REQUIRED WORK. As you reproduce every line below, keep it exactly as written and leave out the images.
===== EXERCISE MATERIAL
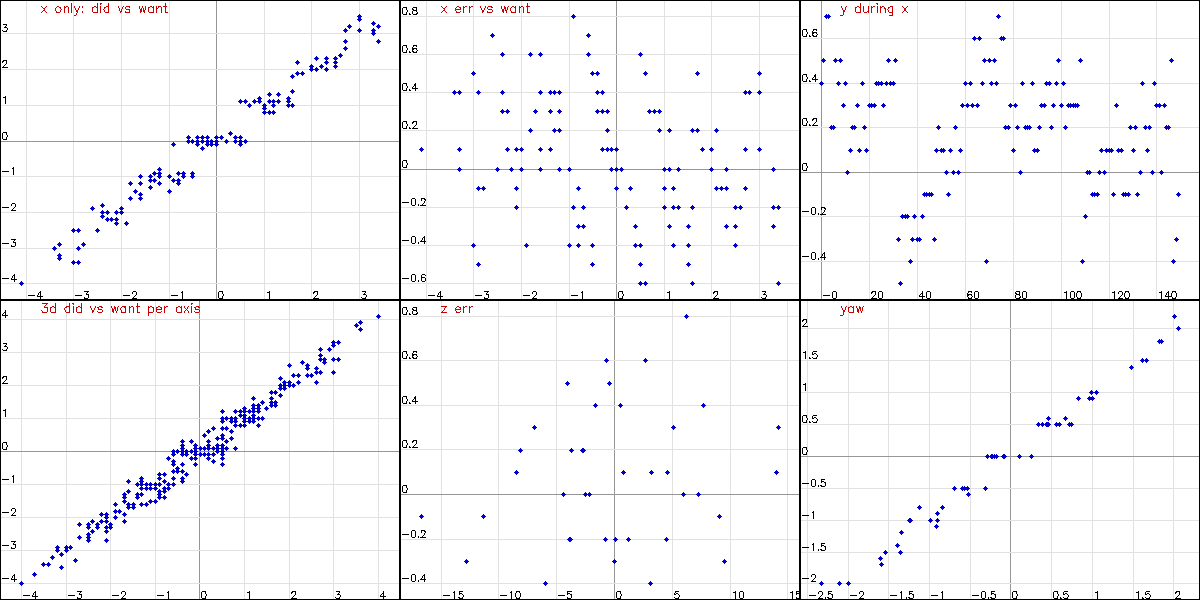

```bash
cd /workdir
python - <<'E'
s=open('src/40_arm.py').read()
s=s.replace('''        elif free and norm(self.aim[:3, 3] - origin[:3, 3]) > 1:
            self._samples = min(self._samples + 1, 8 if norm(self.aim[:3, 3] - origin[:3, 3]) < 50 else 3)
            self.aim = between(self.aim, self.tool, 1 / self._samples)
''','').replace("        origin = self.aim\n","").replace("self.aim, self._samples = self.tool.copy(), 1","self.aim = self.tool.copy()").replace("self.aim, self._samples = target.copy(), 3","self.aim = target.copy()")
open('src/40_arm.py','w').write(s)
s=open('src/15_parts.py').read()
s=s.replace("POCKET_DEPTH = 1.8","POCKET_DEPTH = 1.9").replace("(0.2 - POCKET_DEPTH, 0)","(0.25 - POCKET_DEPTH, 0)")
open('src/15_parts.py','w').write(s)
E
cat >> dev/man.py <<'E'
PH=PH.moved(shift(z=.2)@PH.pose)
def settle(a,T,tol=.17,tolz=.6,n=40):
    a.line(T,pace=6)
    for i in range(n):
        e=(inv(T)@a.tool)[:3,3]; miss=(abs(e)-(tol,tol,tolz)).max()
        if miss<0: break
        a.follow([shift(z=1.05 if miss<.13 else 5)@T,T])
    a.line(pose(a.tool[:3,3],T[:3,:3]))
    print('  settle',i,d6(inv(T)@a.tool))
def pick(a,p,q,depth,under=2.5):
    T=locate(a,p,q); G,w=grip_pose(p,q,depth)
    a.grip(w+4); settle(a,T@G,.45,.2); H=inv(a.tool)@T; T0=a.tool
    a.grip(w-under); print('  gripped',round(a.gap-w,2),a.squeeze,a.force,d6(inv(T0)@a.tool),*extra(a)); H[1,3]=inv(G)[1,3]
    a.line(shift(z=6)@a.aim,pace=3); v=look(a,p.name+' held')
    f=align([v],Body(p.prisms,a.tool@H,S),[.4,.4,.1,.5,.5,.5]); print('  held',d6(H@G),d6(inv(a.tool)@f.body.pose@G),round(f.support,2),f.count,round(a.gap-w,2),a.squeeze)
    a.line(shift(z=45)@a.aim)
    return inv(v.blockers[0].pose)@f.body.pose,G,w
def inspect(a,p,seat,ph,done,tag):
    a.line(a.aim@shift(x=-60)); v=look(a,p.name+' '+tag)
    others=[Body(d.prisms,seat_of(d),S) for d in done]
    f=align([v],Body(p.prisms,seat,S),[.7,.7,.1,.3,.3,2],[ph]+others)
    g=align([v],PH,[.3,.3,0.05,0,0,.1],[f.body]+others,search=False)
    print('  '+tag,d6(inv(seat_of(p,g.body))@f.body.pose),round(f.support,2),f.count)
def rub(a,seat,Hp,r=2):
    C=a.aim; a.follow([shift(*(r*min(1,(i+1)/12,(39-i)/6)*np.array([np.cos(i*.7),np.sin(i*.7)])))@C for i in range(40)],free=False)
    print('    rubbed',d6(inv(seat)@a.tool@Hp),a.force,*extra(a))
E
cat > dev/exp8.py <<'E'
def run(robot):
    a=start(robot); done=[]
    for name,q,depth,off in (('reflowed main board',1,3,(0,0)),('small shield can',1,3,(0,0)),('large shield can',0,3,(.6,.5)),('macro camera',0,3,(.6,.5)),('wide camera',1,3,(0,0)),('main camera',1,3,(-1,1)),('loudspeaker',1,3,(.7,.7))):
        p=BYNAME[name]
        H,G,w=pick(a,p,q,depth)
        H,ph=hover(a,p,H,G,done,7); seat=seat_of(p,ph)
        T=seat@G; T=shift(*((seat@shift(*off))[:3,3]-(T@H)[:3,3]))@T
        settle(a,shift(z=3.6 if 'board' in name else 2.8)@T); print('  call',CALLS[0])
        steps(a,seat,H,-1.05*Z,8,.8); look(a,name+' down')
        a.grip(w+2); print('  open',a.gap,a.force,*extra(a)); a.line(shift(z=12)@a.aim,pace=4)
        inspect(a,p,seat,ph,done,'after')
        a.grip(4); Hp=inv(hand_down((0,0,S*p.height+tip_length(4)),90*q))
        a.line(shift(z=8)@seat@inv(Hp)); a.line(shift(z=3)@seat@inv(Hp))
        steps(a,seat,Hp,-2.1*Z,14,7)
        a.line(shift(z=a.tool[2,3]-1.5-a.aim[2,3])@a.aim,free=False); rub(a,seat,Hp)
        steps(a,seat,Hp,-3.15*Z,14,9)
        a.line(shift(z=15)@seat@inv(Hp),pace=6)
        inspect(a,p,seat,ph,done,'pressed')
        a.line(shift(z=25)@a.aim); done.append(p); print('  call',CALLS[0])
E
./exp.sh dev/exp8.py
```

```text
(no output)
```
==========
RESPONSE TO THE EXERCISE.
```bash
cd /workdir
python - <<'E'
s=open('src/40_arm.py').read()
s=s.replace('''        elif free and norm(self.aim[:3, 3] - origin[:3, 3]) > 1:
            self._samples = min(self._samples + 1, 8 if norm(self.aim[:3, 3] - origin[:3, 3]) < 50 else 3)
            self.aim = between(self.aim, self.tool, 1 / self._samples)
''','').replace("        origin = self.aim\n","").replace("self.aim, self._samples = self.tool.copy(), 1","self.aim = self.tool.copy()").replace("self.aim, self._samples = target.copy(), 3","self.aim = target.copy()")
open('src/40_arm.py','w').write(s)
s=open('src/15_parts.py').read()
s=s.replace("POCKET_DEPTH = 1.8","POCKET_DEPTH = 1.9").replace("(0.2 - POCKET_DEPTH, 0)","(0.25 - POCKET_DEPTH, 0)")
open('src/15_parts.py','w').write(s)
E
cat >> dev/man.py <<'E'
PH=PH.moved(shift(z=.2)@PH.pose)
def settle(a,T,tol=.17,tolz=.6,n=40):
    a.line(T,pace=6)
    for i in range(n):
        e=(inv(T)@a.tool)[:3,3]; miss=(abs(e)-(tol,tol,tolz)).max()
        if miss<0: break
        a.follow([shift(z=1.05 if miss<.13 else 5)@T,T])
    a.line(pose(a.tool[:3,3],T[:3,:3]))
    print('  settle',i,d6(inv(T)@a.tool))
def pick(a,p,q,depth,under=2.5):
    T=locate(a,p,q); G,w=grip_pose(p,q,depth)
    a.grip(w+4); settle(a,T@G,.45,.2); H=inv(a.tool)@T; T0=a.tool
    a.grip(w-under); print('  gripped',round(a.gap-w,2),a.squeeze,a.force,d6(inv(T0)@a.tool),*extra(a)); H[1,3]=inv(G)[1,3]
    a.line(shift(z=6)@a.aim,pace=3); v=look(a,p.name+' held')
    f=align([v],Body(p.prisms,a.tool@H,S),[.4,.4,.1,.5,.5,.5]); print('  held',d6(H@G),d6(inv(a.tool)@f.body.pose@G),round(f.support,2),f.count,round(a.gap-w,2),a.squeeze)
    a.line(shift(z=45)@a.aim)
    return inv(v.blockers[0].pose)@f.body.pose,G,w
def inspect(a,p,seat,ph,done,tag):
    a.line(a.aim@shift(x=-60)); v=look(a,p.name+' '+tag)
    others=[Body(d.prisms,seat_of(d),S) for d in done]
    f=align([v],Body(p.prisms,seat,S),[.7,.7,.1,.3,.3,2],[ph]+others)
    g=align([v],PH,[.3,.3,0.05,0,0,.1],[f.body]+others,search=False)
    print('  '+tag,d6(inv(seat_of(p,g.body))@f.body.pose),round(f.support,2),f.count)
def rub(a,seat,Hp,r=2):
    C=a.aim; a.follow([shift(*(r*min(1,(i+1)/12,(39-i)/6)*np.array([np.cos(i*.7),np.sin(i*.7)])))@C for i in range(40)],free=False)
    print('    rubbed',d6(inv(seat)@a.tool@Hp),a.force,*extra(a))
E
cat > dev/exp8.py <<'E'
def run(robot):
    a=start(robot); done=[]
    for name,q,depth,off in (('reflowed main board',1,3,(0,0)),('small shield can',1,3,(0,0)),('large shield can',0,3,(.6,.5)),('macro camera',0,3,(.6,.5)),('wide camera',1,3,(0,0)),('main camera',1,3,(-1,1)),('loudspeaker',1,3,(.7,.7))):
        p=BYNAME[name]
        H,G,w=pick(a,p,q,depth)
        H,ph=hover(a,p,H,G,done,7); seat=seat_of(p,ph)
        T=seat@G; T=shift(*((seat@shift(*off))[:3,3]-(T@H)[:3,3]))@T
        settle(a,shift(z=3.6 if 'board' in name else 2.8)@T); print('  call',CALLS[0])
        steps(a,seat,H,-1.05*Z,8,.8); look(a,name+' down')
        a.grip(w+2); print('  open',a.gap,a.force,*extra(a)); a.line(shift(z=12)@a.aim,pace=4)
        inspect(a,p,seat,ph,done,'after')
        a.grip(4); Hp=inv(hand_down((0,0,S*p.height+tip_length(4)),90*q))
        a.line(shift(z=8)@seat@inv(Hp)); a.line(shift(z=3)@seat@inv(Hp))
        steps(a,seat,Hp,-2.1*Z,14,7)
        a.line(shift(z=a.tool[2,3]-1.5-a.aim[2,3])@a.aim,free=False); rub(a,seat,Hp)
        steps(a,seat,Hp,-3.15*Z,14,9)
        a.line(shift(z=15)@seat@inv(Hp),pace=6)
        inspect(a,p,seat,ph,done,'pressed')
        a.line(shift(z=25)@a.aim); done.append(p); print('  call',CALLS[0])
E
./exp.sh dev/exp8.py
```

```text
(no output)
```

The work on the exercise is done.